A incerteza provém do fato de que os programas de informática que integram segundos intercalares "supõem que eles são sempre positivos", segundo Agnew.

Terra desacelera

Em parte devido a essa nova situação, metrologistas de todo o mundo concordaram em suprimir o segundo intercalar até 2035. A partir desse ano, planejou-se permitir que a diferença entre a hora atômica e a rotação da Terra aumentasse para um minuto.

Segundo a Nature, no entanto, essa programação pode ser comprometida pelo aquecimento global, devido à aceleração do degelo na Groenlândia e Antártida, que Agnew mediu com observações de satélite.

Desde a década de 1990, o derretimento do gelo desacelera a rotação da Terra, assim como o fazem as marés provocadas pela força gravitacional que a Lua e o Sol exercem sobre o planeta, contrabalançando a aceleração natural.

"Quando o gelo derrete, a água se espalha por todo o oceano, o que altera a distribuição de fluidos na superfície e no interior da Terra", afirma o cientista.

O efeito de desaceleração provocado pelo degelo foi sugerido no fim do século 19 e é medido desde a década de 1950, ressalta Agnew. "A novidade do meu trabalho é mostrar a extensão do impacto do degelo na rotação da Terra, uma mudança nunca vista."

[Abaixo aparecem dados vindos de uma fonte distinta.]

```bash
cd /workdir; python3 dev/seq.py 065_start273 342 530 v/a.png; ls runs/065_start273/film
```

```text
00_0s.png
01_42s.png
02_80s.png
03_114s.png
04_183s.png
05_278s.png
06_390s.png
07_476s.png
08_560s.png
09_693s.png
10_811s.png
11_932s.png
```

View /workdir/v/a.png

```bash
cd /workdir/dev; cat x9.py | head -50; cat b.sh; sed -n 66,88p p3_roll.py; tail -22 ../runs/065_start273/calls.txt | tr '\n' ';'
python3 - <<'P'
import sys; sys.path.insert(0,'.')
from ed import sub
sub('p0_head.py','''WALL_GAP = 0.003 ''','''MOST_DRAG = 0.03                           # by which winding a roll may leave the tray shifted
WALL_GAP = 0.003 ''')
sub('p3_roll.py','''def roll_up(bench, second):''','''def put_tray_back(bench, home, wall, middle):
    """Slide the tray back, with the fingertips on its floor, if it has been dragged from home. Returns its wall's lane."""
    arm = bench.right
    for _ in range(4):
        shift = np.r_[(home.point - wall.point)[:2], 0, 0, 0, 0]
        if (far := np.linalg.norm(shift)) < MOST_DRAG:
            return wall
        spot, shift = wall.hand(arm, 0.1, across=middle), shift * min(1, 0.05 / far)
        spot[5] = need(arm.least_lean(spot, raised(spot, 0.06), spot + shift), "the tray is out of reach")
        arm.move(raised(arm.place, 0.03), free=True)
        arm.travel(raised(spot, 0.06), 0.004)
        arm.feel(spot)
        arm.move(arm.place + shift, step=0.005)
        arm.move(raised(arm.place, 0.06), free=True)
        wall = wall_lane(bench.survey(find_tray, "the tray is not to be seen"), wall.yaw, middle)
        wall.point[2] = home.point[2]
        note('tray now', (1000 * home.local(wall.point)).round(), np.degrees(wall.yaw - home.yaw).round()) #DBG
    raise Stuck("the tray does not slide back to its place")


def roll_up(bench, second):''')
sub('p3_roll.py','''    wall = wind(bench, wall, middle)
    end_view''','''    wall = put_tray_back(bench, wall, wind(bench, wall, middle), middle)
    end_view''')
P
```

A desaceleração é tamanha que poderia atrasar até 2029 uma eventual transição para o segundo negativo, segundo previsões. Sem os impactos do aquecimento global, isso provavelmente ocorreria em 2026.

Esse adiamento dá um respiro aos metrologistas, que terão "mais tempo para decidir se 2035 é a melhor data para suprimir o segundo intercalar ou se ele deve ser abandonado antes", comentou Patrizia Tavella.